Sonreí apenado recordando la vez que Bruno y yo subimos a unos caballos que encontramos en unos matorrales en la sierra, alguien los había dejado pastando y se nos hizo fácil, no tenía idea de cómo montar y terminé en el suelo.

-No, muy bien, pero a lo mejor vengo un día para que tú y tu papá me enseñen.

-¡Sería genial!

De pronto escuchamos la voz de una mujer que la llamaba desde la puerta de forja de la casona.

-¡Es mamá, tengo que irme! Adiós Santiago, ha sido un placer conocerte.

-Lo mismo digo, Christa Bauer -me atreví a despedirme con un beso en la mejilla.

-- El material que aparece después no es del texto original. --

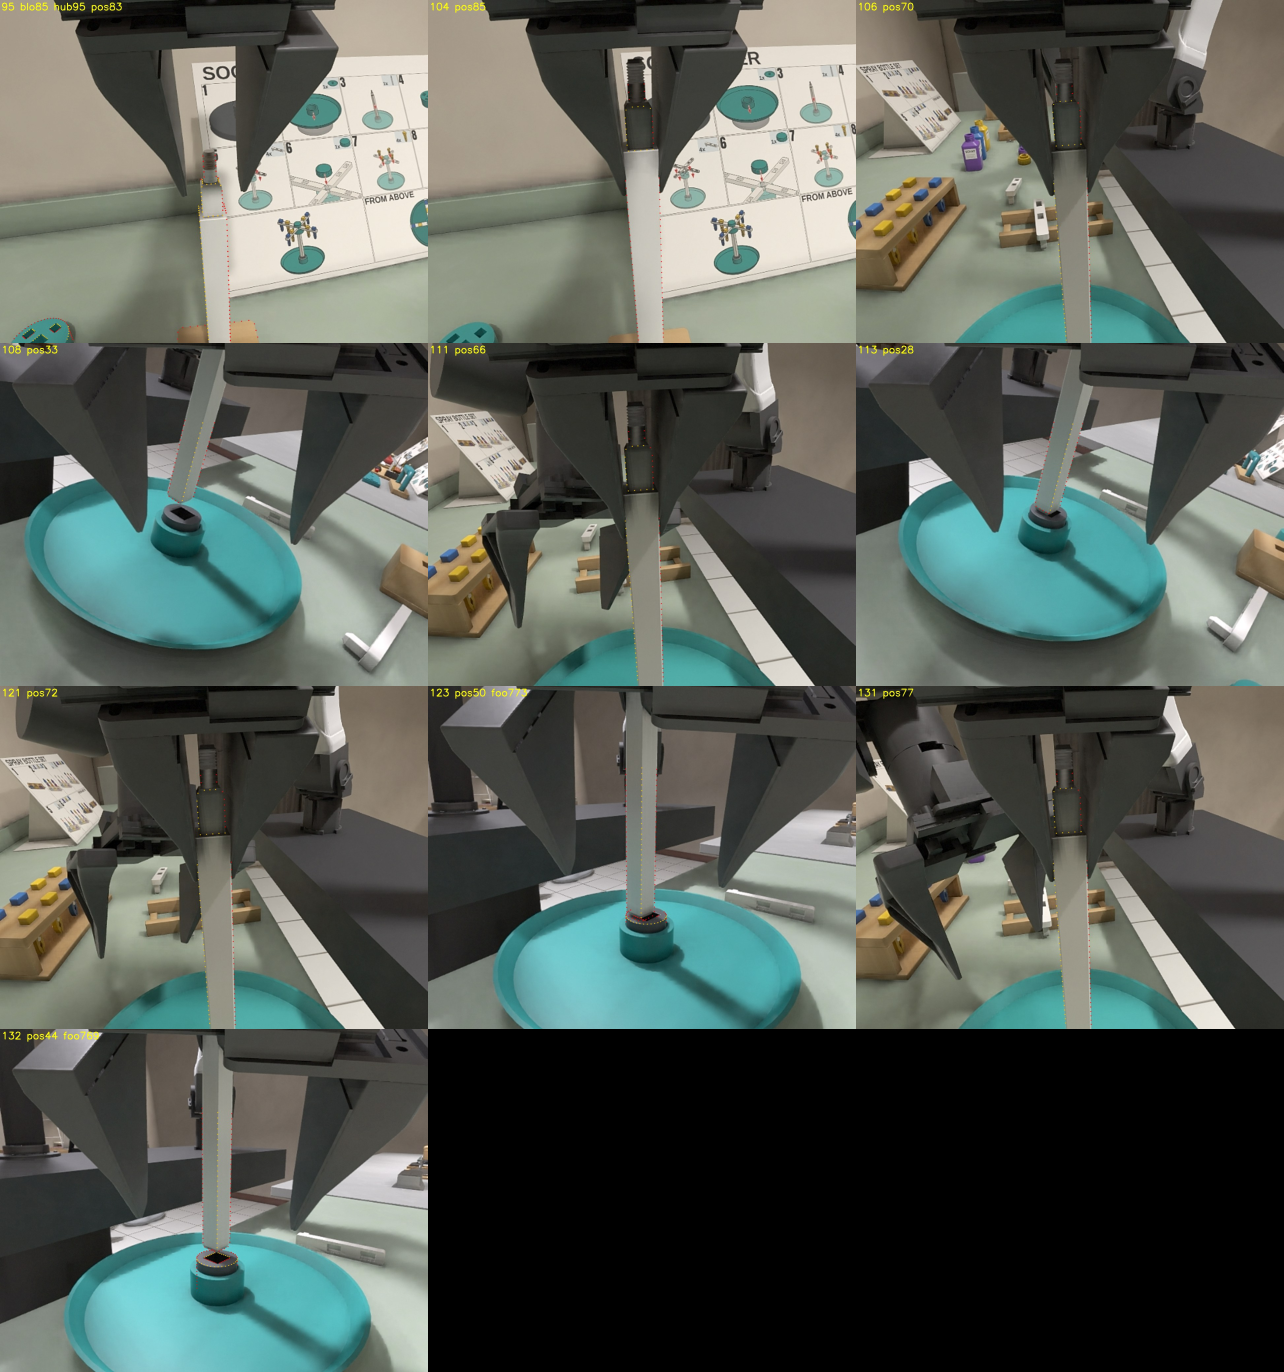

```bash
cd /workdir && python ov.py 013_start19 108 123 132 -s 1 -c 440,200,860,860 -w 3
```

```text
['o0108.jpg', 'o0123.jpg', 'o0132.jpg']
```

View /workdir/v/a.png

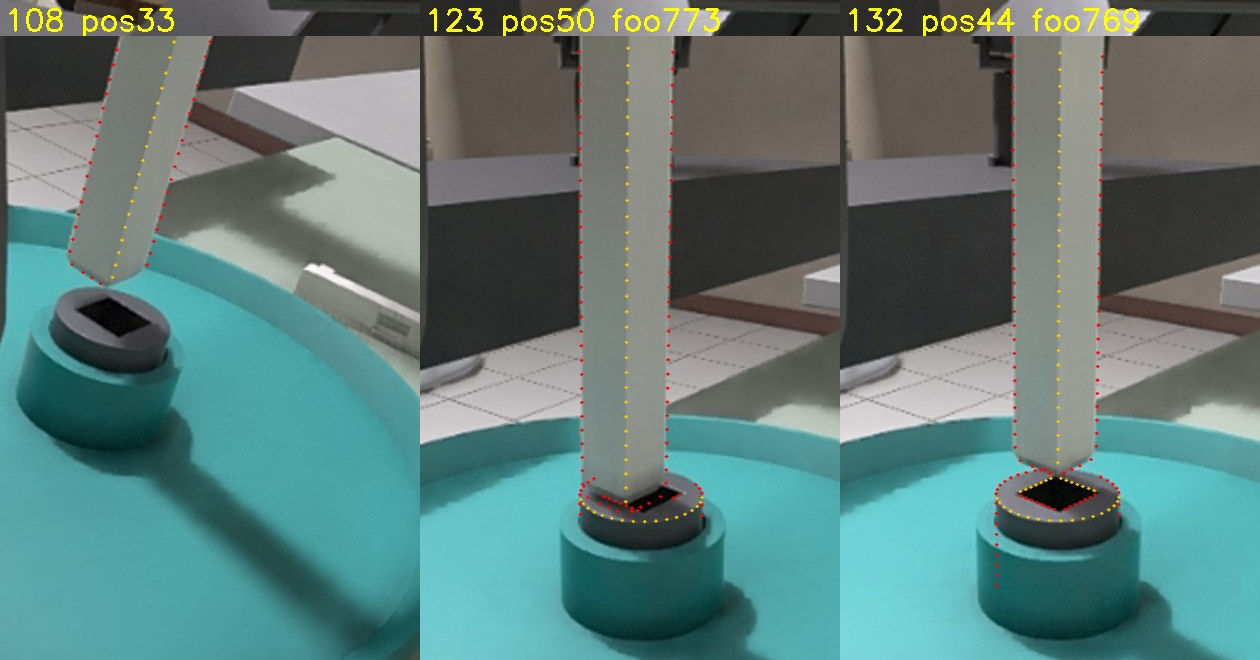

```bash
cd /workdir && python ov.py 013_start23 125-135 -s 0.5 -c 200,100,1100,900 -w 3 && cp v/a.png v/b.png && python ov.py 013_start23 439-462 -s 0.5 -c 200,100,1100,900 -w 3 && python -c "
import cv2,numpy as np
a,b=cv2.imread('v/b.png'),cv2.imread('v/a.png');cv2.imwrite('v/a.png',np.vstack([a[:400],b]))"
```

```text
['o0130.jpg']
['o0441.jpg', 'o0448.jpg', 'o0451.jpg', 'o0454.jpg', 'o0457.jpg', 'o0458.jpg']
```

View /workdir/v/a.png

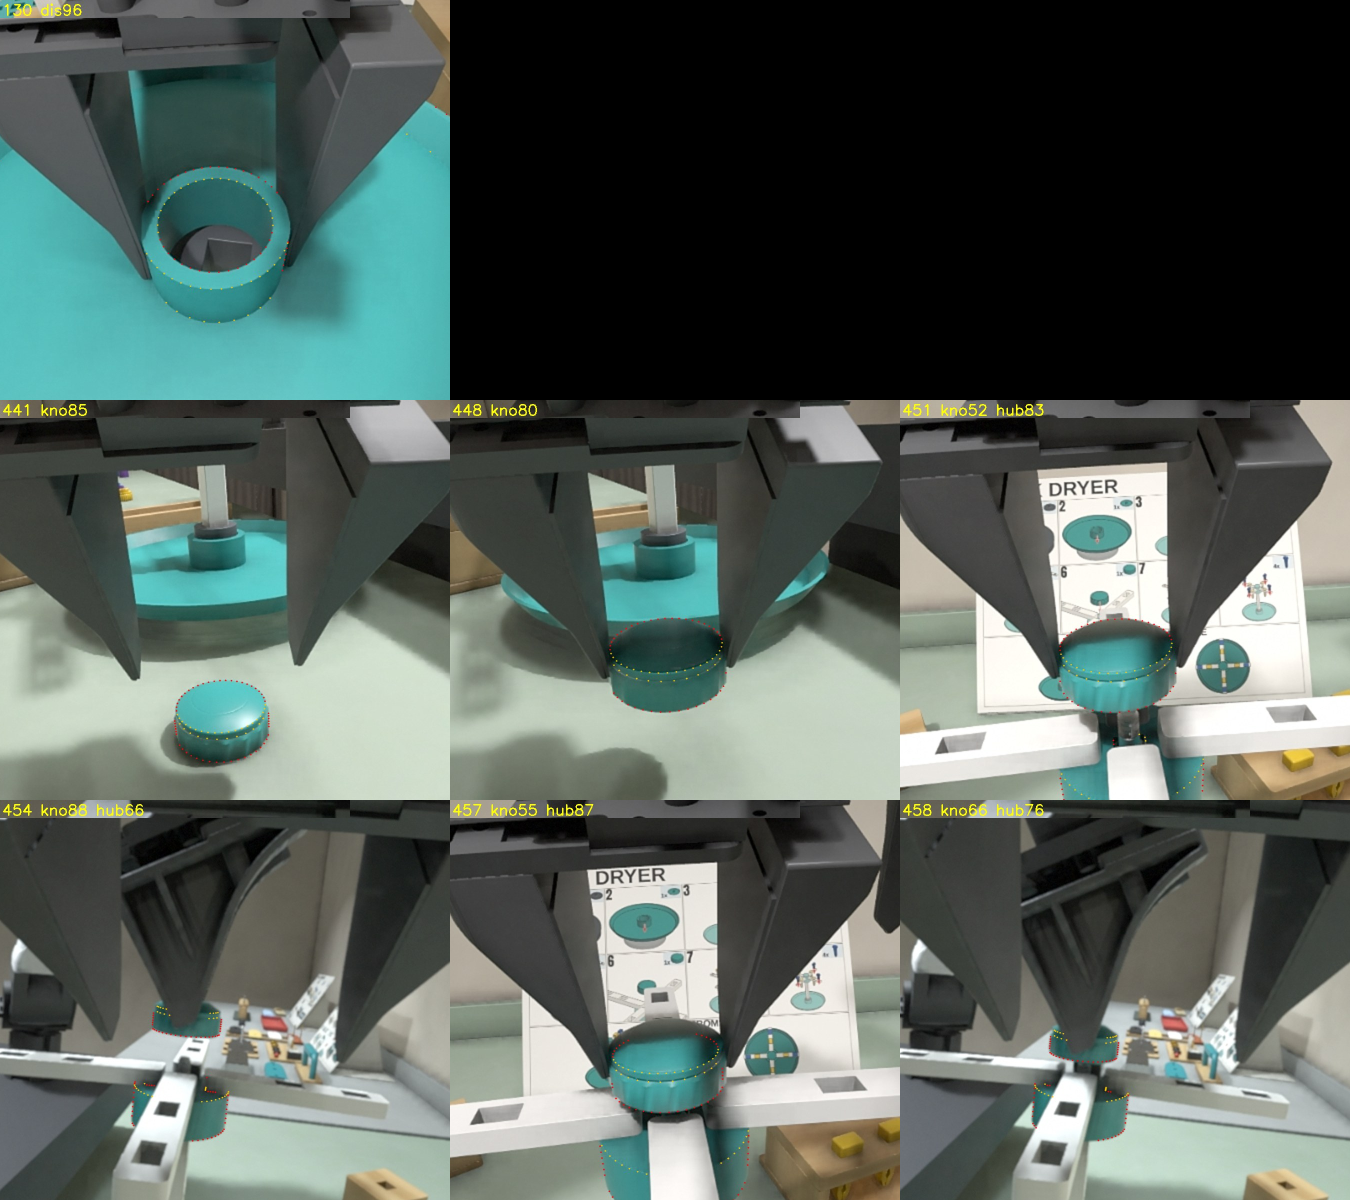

Me quedé mirándola mientras ella se reunía con su madre, quien parecía regañarla por algo, se adentró en la casona y ya no salió. No sé si había sido la sorpresa de que ella fuera diferente a los pueblerinos de Montenegro, su tímida sonrisa o su tierna mirada.

Entré de nuevo al auto, me alejé pensando en la niña que había conocido. Sonreí al pensar que ella era como un potro salvaje, indómito, libre y hermoso, una niña con ojos de mujer. ¡Era una locura o yo estaba loco! No había razón para que me sintiera atraído por una niña, yo era mayor de edad, mi vida estaba muy lejos de este rancho, aunque regresará al finalizar mis estudios, dudo mucho que ella me recuerde. Solo era un extraño que conoció en la boda de su hermana.